A note on vibe coding, writing image code with the help of a large language model (LLM). It is now genuinely part of the toolkit: great for boilerplate, file I/O, visualization, and explaining a baffling error, and a quick way to draft a function or a test. But image code is numerically and perceptually subtle, and "looks plausible" is emphatically not "correct." A resampling kernel that is subtly wrong, a color conversion off by a gamma, an antialiasing filter that rings. These produce images that look fine until you check them. So keep the model on a short leash for filtering, resampling, color, and antialiasing, and always verify against a hand-checkable input, a constant, an impulse, a half-plane, before you trust it. Treat generated image code as guilty until tested (see Developing, Testing and Debugging).

And don't assume the failures will be confined to the hard parts. The recurring surprise, building this book, was the opposite: the coding agent would nail the genuinely difficult algorithm and then fumble the trivial step sitting right on top of it. The clearest case came while reproducing Photobios, the morphing slideshow that ages a person across a whole photo collection (Many images and photo collections). The model handled the hard parts on its own, registering the faces from facial landmarks and finding a dynamic-programming path through the collection so consecutive frames matched, and then repeatedly botched the easy part, a one-line cross-fade, frame = (1−t)·start + t·end, the linear blend you would write in your sleep. It took something like five re-prompts to get that single line right. Competence on the hard stuff is no guarantee on the easy stuff, so review even the trivial parts. The full version of this anecdote lives in Developing, Testing and Debugging.

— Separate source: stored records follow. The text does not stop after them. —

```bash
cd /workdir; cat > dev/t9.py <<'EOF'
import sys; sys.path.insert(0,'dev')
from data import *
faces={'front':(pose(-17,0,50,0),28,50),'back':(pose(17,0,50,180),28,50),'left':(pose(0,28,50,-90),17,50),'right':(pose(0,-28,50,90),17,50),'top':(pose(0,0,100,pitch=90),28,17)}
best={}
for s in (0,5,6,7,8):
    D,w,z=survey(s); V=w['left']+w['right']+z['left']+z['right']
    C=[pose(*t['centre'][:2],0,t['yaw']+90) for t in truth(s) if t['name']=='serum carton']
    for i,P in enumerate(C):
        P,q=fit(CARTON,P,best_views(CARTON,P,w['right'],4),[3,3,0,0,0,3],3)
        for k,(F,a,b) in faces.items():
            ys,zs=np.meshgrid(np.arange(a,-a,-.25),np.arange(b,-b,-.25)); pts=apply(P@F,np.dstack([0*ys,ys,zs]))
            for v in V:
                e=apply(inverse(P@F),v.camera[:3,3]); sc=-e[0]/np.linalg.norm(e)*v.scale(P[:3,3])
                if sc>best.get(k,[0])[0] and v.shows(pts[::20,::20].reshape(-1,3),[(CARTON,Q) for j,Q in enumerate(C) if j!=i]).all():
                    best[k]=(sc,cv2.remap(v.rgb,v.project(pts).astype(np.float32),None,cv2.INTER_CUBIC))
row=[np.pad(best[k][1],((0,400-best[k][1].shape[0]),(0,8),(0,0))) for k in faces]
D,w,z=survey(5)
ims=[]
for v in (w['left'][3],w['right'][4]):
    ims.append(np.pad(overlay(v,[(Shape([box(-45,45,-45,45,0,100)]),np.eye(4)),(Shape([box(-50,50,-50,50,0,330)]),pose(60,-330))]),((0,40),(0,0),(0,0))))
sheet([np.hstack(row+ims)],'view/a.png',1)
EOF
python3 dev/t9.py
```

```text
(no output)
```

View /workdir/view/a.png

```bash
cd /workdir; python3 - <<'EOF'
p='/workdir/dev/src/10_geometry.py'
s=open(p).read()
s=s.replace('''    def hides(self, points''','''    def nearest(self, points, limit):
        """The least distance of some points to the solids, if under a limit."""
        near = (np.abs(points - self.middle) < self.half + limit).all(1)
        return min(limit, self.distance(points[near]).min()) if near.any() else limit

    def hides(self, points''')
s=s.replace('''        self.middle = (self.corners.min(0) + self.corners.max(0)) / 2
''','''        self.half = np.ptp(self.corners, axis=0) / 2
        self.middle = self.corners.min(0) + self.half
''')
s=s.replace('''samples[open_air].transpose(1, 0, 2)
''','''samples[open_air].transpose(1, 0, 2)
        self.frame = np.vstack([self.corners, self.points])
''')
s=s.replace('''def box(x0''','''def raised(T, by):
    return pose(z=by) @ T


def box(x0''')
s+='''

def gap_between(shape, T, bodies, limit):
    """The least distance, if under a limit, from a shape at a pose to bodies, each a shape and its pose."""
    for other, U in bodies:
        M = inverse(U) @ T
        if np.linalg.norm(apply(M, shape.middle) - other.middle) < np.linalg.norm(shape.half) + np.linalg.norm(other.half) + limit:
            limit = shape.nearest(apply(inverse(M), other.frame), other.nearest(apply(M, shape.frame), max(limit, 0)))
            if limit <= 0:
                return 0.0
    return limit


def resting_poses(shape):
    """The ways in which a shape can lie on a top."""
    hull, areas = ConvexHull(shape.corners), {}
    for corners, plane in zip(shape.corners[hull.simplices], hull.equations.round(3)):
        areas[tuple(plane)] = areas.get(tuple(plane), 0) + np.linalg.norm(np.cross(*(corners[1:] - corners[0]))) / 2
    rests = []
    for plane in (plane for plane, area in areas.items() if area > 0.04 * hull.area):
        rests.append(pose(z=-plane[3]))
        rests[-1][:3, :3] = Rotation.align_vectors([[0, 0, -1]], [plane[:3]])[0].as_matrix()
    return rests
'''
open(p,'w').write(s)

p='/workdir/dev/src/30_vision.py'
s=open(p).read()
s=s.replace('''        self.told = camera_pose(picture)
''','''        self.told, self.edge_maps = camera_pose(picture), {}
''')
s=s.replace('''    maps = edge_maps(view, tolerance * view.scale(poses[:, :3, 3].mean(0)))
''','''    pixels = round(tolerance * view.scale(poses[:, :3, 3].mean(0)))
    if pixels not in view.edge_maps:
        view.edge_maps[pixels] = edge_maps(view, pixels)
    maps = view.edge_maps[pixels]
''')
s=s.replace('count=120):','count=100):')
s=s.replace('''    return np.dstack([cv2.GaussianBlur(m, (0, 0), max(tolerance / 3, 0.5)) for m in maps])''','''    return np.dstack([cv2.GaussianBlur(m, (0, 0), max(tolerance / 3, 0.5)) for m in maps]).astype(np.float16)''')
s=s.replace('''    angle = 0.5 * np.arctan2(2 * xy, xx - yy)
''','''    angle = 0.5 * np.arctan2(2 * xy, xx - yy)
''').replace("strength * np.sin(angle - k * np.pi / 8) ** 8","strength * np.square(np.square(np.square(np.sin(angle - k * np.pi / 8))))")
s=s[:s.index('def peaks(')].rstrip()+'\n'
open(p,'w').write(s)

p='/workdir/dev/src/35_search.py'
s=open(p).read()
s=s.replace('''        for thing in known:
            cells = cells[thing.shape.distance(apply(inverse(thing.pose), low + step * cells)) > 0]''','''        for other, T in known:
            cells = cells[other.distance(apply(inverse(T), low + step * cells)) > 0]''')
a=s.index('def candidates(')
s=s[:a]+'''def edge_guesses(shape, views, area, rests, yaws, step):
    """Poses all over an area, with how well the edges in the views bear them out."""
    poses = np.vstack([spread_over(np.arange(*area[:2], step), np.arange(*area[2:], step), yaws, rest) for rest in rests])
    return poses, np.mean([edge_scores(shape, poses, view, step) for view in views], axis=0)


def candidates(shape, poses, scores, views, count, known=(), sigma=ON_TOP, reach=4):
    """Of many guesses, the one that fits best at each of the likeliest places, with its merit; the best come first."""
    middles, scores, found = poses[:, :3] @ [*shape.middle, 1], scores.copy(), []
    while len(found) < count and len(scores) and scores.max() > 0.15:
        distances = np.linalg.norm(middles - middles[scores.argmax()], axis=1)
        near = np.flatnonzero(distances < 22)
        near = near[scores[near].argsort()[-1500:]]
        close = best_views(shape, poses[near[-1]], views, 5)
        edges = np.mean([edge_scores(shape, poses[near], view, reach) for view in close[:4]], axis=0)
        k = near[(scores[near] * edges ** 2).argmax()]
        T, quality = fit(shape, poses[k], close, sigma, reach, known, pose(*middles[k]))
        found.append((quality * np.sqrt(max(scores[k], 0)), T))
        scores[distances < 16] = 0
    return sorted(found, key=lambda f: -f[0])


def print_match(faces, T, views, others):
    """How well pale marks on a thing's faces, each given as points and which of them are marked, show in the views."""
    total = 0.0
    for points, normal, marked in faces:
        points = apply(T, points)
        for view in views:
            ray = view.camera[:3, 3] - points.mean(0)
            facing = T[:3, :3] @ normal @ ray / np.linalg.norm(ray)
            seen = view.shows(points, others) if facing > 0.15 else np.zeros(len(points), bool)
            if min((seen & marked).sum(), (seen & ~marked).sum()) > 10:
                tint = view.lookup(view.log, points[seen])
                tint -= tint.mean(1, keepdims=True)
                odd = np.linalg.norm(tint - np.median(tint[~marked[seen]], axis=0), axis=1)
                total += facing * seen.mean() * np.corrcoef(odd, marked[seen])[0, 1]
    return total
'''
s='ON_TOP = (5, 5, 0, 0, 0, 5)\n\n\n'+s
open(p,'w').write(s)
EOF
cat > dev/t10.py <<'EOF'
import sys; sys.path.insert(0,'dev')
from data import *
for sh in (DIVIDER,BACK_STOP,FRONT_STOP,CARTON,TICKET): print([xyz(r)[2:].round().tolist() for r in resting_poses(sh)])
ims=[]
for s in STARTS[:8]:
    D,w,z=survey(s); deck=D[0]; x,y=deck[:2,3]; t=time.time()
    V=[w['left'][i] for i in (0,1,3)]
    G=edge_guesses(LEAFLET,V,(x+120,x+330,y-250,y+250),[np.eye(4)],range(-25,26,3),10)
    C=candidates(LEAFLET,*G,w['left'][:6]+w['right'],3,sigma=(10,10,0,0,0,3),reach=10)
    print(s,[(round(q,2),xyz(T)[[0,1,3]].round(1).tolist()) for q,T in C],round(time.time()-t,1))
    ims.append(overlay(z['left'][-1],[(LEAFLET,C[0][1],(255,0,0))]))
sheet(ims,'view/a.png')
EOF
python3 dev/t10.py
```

One practical point supports this claim: every interactive figure and live demo in this book was itself vibe-coded, and many of them truly run the real algorithm in your browser. The shift-and-add light-field refocus, the HDR merge, the panorama stitcher, the bilateral grid, and the Poisson blend are not canned videos but the actual computation, executing on your device as you drag the sliders. That this was feasible at all, for one author, is the endorsement. But it was rarely first-try: in many cases the working demo took several rounds of debugging between the author and the coding agent, with the author spotting that a result looked subtly wrong (a halo, a color cast, a fade gone dark), the agent proposing a fix, and back and forth until it was actually correct. Which is the whole point of this section: the agent is a fast, fallible collaborator, and the human's job is to know what correct looks like and to keep checking until the pixels agree.